The fables were wrong. Not the Lion, but Man, was the King of Beasts.

Throughout his reign the rule was heavy, often harsh.

But though the cry rise up, “The Kind is dead!” it shall not go on: “Long live the King!”

As in the old days when some conqueror died, leaving no tall son, and the captains strove together for the scepter and none proved strong enough and the realm fell apart, so it shall be again, for neither the ant nor the rat nor the dog nor the ape is wise enough above his fellows. For a little while there will be jostlings, quick rises and sudden falls; then, a quiet and a peace such as the earth has not known in twenty thousand years.

Again her head lay in the crook of his arm, and he looked down into the dark eyes. She spoke. “Well, you’d better get busy at that book-work now. I guess it’s happened.”
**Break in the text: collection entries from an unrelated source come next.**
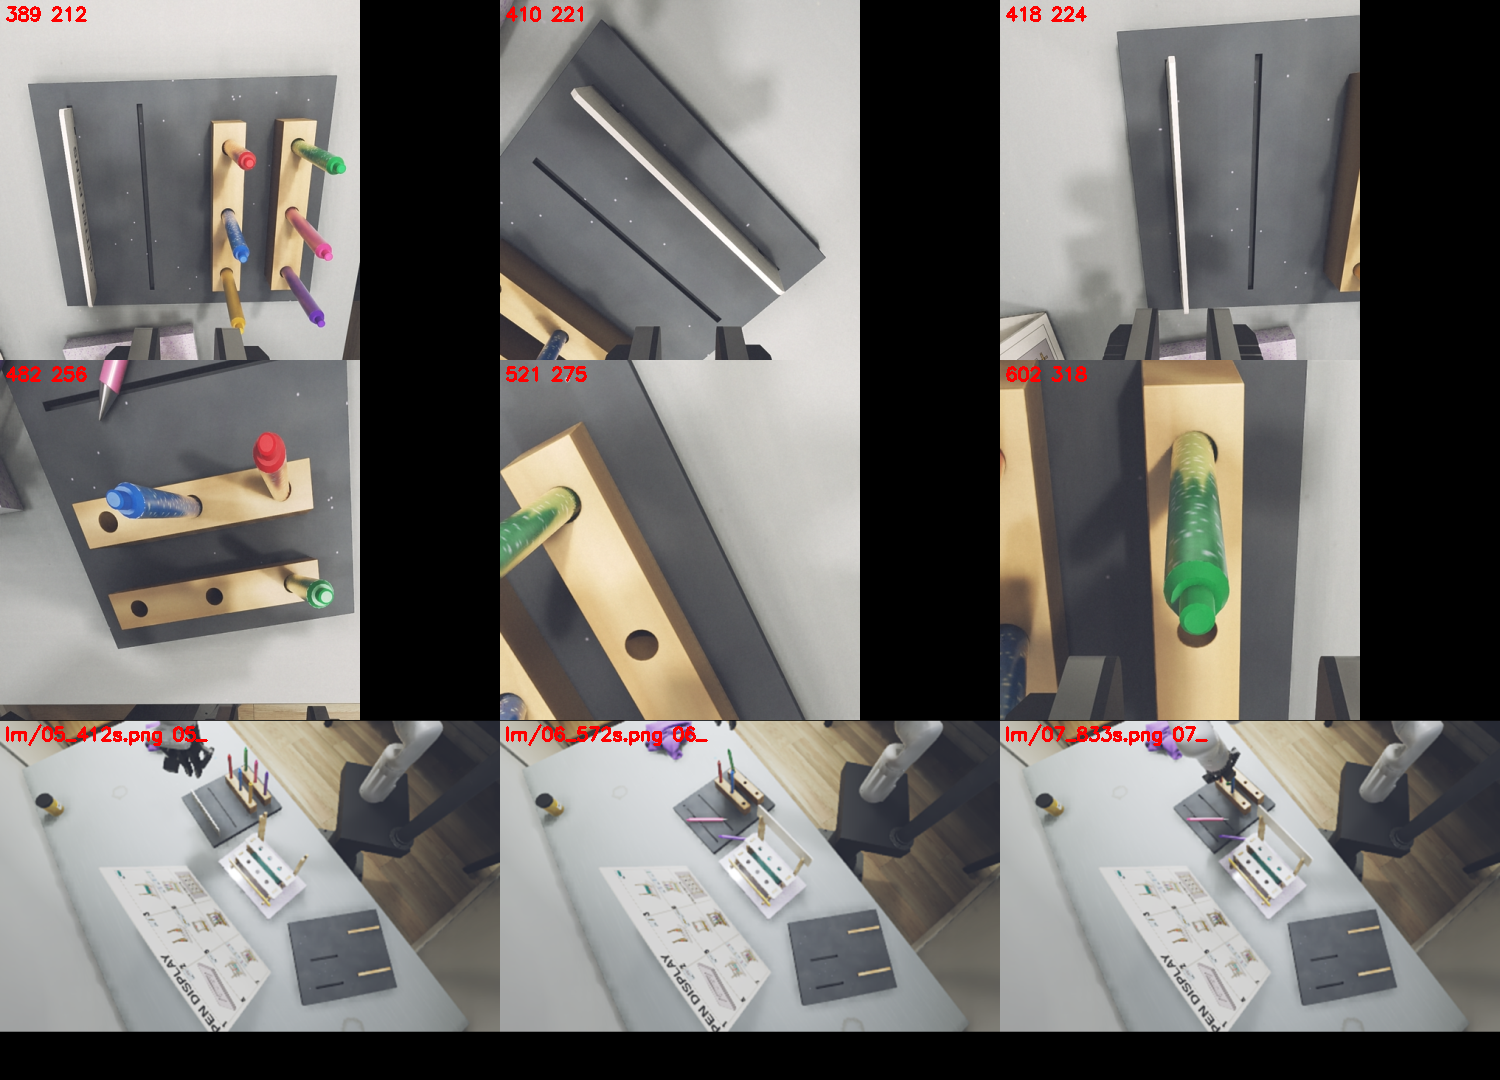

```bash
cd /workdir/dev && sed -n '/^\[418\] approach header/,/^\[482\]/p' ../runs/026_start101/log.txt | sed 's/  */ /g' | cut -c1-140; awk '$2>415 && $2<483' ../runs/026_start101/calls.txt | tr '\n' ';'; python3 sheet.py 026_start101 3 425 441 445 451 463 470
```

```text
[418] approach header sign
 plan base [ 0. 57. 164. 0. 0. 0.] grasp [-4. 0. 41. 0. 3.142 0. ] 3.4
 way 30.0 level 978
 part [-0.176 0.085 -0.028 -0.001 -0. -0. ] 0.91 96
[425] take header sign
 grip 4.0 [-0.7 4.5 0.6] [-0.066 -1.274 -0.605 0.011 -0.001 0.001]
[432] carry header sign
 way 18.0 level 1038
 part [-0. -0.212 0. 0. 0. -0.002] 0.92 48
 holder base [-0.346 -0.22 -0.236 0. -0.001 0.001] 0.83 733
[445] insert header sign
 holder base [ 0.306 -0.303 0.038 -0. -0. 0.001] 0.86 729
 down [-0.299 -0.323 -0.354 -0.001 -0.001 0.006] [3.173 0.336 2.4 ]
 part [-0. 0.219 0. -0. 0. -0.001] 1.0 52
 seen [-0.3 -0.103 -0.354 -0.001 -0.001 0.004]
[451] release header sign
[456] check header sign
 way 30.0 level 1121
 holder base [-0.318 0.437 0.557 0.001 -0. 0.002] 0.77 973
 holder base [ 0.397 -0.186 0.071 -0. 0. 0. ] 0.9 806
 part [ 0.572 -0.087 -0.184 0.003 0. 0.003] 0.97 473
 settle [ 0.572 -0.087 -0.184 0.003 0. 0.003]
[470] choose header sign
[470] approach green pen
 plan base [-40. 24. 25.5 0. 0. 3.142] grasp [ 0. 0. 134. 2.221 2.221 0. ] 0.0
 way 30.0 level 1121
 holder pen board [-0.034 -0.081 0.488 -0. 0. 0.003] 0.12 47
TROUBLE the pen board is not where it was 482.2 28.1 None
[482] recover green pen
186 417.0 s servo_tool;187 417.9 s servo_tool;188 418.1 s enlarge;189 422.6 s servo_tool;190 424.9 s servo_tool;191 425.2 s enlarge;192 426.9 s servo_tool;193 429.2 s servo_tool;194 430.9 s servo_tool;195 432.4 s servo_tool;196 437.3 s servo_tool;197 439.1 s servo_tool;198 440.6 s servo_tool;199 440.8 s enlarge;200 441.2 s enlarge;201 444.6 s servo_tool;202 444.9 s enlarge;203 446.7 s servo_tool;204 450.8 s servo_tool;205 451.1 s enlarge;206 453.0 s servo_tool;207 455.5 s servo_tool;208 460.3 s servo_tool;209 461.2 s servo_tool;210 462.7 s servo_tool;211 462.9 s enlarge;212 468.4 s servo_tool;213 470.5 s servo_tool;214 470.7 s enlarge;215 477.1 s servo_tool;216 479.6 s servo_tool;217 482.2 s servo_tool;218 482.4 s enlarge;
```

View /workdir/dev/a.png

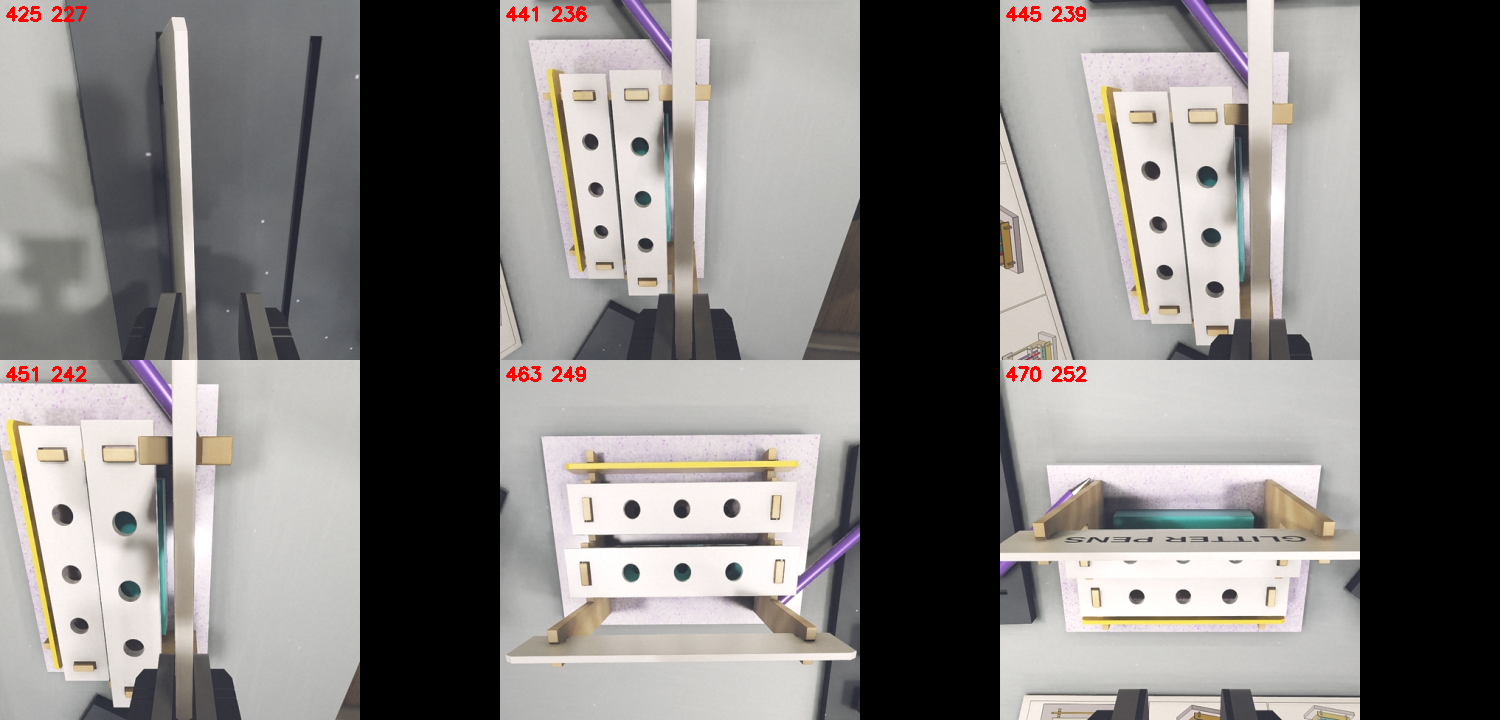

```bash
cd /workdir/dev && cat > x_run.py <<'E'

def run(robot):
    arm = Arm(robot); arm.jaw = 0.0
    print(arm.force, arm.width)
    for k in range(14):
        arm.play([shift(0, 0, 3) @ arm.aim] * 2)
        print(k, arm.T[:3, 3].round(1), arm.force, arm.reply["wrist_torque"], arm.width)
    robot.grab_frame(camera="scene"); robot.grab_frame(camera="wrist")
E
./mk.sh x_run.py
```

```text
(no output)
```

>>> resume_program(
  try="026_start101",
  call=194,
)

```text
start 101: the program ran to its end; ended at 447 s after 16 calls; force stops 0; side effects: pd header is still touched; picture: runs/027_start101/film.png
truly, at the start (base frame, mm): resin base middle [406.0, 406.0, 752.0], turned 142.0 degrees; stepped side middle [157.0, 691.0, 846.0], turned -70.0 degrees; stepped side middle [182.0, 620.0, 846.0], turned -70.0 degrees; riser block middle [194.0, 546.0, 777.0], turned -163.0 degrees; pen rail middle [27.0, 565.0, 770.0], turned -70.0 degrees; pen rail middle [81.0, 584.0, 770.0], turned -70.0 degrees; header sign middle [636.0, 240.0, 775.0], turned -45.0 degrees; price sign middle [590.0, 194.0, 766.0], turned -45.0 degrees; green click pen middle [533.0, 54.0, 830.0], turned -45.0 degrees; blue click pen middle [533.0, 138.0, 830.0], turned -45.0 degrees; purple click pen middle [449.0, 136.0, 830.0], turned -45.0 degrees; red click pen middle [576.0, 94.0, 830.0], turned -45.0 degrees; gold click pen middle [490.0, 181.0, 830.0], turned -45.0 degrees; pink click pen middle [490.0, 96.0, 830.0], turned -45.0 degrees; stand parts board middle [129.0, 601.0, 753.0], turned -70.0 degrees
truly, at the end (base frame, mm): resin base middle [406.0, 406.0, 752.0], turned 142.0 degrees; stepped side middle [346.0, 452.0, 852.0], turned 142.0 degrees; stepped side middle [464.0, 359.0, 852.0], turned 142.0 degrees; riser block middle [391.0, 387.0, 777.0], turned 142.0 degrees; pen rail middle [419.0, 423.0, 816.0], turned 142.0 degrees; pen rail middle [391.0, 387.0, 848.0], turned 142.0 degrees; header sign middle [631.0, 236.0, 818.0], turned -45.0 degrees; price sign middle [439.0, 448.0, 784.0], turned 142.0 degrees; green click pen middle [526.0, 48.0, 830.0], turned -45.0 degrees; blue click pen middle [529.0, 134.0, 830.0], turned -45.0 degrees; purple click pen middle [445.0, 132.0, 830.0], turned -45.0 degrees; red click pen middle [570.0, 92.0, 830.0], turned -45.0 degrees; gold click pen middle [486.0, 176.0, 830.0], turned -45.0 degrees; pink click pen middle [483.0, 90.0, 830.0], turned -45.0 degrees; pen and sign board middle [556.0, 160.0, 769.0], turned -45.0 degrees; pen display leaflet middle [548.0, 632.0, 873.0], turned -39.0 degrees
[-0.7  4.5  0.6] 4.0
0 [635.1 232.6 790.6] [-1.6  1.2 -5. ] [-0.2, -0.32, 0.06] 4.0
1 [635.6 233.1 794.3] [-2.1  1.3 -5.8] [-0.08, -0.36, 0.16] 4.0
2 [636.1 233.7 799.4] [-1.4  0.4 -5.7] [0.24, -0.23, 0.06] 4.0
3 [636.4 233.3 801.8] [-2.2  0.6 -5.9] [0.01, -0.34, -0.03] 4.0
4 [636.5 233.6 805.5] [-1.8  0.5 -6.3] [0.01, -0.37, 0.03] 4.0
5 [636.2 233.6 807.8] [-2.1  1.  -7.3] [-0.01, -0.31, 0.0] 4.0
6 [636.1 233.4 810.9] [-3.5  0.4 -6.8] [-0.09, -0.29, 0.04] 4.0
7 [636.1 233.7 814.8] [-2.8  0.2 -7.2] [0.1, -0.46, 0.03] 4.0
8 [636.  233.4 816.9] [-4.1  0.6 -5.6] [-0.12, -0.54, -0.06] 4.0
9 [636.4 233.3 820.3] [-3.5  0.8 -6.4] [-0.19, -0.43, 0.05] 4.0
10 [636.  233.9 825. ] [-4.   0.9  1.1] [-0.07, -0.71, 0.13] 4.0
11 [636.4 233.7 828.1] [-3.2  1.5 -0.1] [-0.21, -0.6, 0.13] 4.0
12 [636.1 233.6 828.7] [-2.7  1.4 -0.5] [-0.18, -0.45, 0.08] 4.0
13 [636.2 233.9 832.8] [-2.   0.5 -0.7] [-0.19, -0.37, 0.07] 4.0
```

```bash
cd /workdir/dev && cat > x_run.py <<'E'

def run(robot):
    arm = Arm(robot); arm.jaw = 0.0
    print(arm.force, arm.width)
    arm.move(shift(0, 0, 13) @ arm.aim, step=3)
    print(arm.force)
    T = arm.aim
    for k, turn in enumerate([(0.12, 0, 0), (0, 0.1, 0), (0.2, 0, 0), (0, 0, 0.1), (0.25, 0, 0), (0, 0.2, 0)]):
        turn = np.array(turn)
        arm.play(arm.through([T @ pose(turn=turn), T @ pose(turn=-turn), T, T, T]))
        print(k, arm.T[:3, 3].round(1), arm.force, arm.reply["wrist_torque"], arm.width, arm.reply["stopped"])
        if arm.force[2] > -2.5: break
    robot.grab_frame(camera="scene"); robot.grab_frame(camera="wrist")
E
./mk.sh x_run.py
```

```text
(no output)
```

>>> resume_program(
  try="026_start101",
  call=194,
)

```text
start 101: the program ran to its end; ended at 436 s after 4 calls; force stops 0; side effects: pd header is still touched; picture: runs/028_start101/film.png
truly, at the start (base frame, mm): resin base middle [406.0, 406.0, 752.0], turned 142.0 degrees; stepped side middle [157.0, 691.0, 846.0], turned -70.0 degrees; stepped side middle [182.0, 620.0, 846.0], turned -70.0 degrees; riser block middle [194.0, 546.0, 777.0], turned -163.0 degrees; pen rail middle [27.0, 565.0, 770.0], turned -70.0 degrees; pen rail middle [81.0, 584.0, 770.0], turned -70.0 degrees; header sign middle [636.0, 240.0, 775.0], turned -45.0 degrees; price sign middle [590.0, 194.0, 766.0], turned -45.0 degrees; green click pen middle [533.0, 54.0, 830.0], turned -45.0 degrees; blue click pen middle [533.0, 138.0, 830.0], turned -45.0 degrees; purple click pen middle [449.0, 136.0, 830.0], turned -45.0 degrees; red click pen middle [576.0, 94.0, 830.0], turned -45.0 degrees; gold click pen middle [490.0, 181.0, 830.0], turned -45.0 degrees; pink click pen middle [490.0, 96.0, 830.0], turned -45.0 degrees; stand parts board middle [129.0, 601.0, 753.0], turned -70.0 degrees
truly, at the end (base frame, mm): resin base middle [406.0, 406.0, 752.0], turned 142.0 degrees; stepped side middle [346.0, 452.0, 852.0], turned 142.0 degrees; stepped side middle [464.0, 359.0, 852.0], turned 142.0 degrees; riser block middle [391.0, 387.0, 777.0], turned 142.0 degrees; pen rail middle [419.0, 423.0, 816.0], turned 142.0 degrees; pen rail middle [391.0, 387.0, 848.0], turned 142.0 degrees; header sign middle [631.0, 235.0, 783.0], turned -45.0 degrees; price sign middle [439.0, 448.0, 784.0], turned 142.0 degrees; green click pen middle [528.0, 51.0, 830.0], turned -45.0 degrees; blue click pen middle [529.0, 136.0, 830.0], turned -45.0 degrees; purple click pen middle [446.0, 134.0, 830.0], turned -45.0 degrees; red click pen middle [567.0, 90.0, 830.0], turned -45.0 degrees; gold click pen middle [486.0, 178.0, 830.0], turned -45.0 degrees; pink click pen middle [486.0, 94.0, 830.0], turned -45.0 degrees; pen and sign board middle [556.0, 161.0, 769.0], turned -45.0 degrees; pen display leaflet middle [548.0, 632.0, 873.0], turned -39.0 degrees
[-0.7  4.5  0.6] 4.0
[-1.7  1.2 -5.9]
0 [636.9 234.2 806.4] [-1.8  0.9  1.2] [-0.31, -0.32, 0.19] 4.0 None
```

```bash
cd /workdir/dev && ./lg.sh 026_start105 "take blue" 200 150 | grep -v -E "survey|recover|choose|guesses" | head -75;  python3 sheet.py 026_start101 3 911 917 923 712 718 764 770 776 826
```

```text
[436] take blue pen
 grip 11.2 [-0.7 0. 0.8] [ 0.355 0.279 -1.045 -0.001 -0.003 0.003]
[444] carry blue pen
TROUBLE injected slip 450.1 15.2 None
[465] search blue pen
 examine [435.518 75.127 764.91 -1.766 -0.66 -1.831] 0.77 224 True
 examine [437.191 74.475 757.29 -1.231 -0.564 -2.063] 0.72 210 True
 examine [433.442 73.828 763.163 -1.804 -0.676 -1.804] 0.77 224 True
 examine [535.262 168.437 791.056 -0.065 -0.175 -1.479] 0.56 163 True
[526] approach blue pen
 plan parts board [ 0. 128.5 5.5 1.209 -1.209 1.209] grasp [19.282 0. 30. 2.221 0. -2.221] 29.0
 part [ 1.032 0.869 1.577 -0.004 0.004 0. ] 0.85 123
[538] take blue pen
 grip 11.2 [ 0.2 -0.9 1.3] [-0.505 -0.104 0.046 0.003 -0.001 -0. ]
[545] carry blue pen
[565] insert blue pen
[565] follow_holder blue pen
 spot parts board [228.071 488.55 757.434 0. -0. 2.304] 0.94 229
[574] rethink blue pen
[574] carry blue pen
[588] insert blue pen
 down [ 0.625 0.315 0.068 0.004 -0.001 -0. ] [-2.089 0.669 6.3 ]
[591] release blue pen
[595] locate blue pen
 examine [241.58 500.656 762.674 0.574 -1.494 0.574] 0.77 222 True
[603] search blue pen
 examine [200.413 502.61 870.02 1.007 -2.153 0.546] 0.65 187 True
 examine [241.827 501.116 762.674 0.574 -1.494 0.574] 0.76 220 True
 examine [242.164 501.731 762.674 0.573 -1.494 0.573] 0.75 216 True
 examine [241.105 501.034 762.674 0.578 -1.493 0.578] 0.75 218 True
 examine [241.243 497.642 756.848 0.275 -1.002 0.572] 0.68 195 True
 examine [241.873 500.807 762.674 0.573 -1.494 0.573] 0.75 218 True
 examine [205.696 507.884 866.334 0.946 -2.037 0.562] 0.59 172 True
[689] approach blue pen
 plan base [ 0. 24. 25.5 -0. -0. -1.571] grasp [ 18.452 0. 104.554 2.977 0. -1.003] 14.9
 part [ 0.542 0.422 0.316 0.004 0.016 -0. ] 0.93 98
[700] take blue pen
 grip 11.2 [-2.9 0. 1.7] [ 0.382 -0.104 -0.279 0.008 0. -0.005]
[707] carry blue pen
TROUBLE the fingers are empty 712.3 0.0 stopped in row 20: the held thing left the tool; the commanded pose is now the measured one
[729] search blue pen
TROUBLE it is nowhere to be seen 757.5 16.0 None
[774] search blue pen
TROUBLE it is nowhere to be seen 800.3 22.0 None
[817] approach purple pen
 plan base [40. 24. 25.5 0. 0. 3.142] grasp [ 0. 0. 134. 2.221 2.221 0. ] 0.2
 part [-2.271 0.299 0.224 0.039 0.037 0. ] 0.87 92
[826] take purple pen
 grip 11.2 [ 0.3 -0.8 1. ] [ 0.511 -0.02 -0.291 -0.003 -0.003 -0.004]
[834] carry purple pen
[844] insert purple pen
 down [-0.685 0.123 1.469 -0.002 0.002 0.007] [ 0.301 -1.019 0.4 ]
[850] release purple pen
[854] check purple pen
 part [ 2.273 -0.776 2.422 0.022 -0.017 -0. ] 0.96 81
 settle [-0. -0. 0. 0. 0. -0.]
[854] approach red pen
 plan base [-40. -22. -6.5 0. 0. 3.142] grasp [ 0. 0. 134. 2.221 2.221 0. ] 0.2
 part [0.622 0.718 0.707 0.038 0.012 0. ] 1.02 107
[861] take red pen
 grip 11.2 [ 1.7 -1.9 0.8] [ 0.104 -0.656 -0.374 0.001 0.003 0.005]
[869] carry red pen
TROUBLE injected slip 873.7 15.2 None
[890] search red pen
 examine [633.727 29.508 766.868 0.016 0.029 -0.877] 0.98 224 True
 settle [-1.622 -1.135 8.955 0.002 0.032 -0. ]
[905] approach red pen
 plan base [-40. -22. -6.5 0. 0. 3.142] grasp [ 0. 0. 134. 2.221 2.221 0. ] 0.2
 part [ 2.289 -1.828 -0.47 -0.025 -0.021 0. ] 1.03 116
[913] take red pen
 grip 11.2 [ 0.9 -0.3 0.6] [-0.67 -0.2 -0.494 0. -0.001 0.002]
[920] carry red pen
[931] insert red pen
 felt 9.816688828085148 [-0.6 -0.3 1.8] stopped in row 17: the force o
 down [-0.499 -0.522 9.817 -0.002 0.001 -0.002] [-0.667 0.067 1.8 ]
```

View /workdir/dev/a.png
And then suddenly before he could say anything, he felt her tremble and she was crying. He had not thought this of her—this fear! He felt the sudden weakness of his own terror. What if she collapsed?

“Oh, darling,” he cried out. “Maybe we can still do something! There are ways. You mustn’t try to go through with it!”

“Oh, it’s not that! It’s not that!” she cried out, still trembling. “I lied. Not what I said, what I didn’t say! But it’s all the same. You’re just a nice boy. You looked at my hands, and said they were nice. You never even noticed the blue in the half-moons.”

He felt the shock, and he knew that she felt the shock mi him. Now everything came together in his mind—brunette complexion, dark liquid eyes, full lips, white teeth, rich voice, accepting temperament.

Then she spoke again, scarcely in more than a whisper, “It didn’t matter at first, of course. No man cares then about that. But my mother’s people never had much luck in the world. Maybe when things are starting out again, it shouldn’t be with them. But mostly, I guess, I think it wasn’t right with you.”

Then suddenly he heard nothing more, for the whole vast farce of everything broke in upon him, and he laughed, and all he could do was to laugh and laugh more, and then he found that she, too, had relaxed and was laughing with him and holding him all the closer.

“Oh, darling,” he said, “everything is smashed and New York lies empty from Spuyten Duyvil to the Battery, and there’s no government in Washington. The senators and the judges and the governors are all dead and rotten, and the Jewbaiters and the Negro-baiters along with them. We’re just two poor people, picking at the leavings of civilization for our lives, not knowing whether it’s to be the ants or the rats or something else will get us. Maybe a thousand years from now people can afford the luxury of wondering and worrying about that kind of thing again. But I doubt it. And now there are just the two of us here, or maybe three, now.”

He kissed her while she still was weeping quietly. And he knew that for once he had seen more clearly and more deeply and been stronger than she.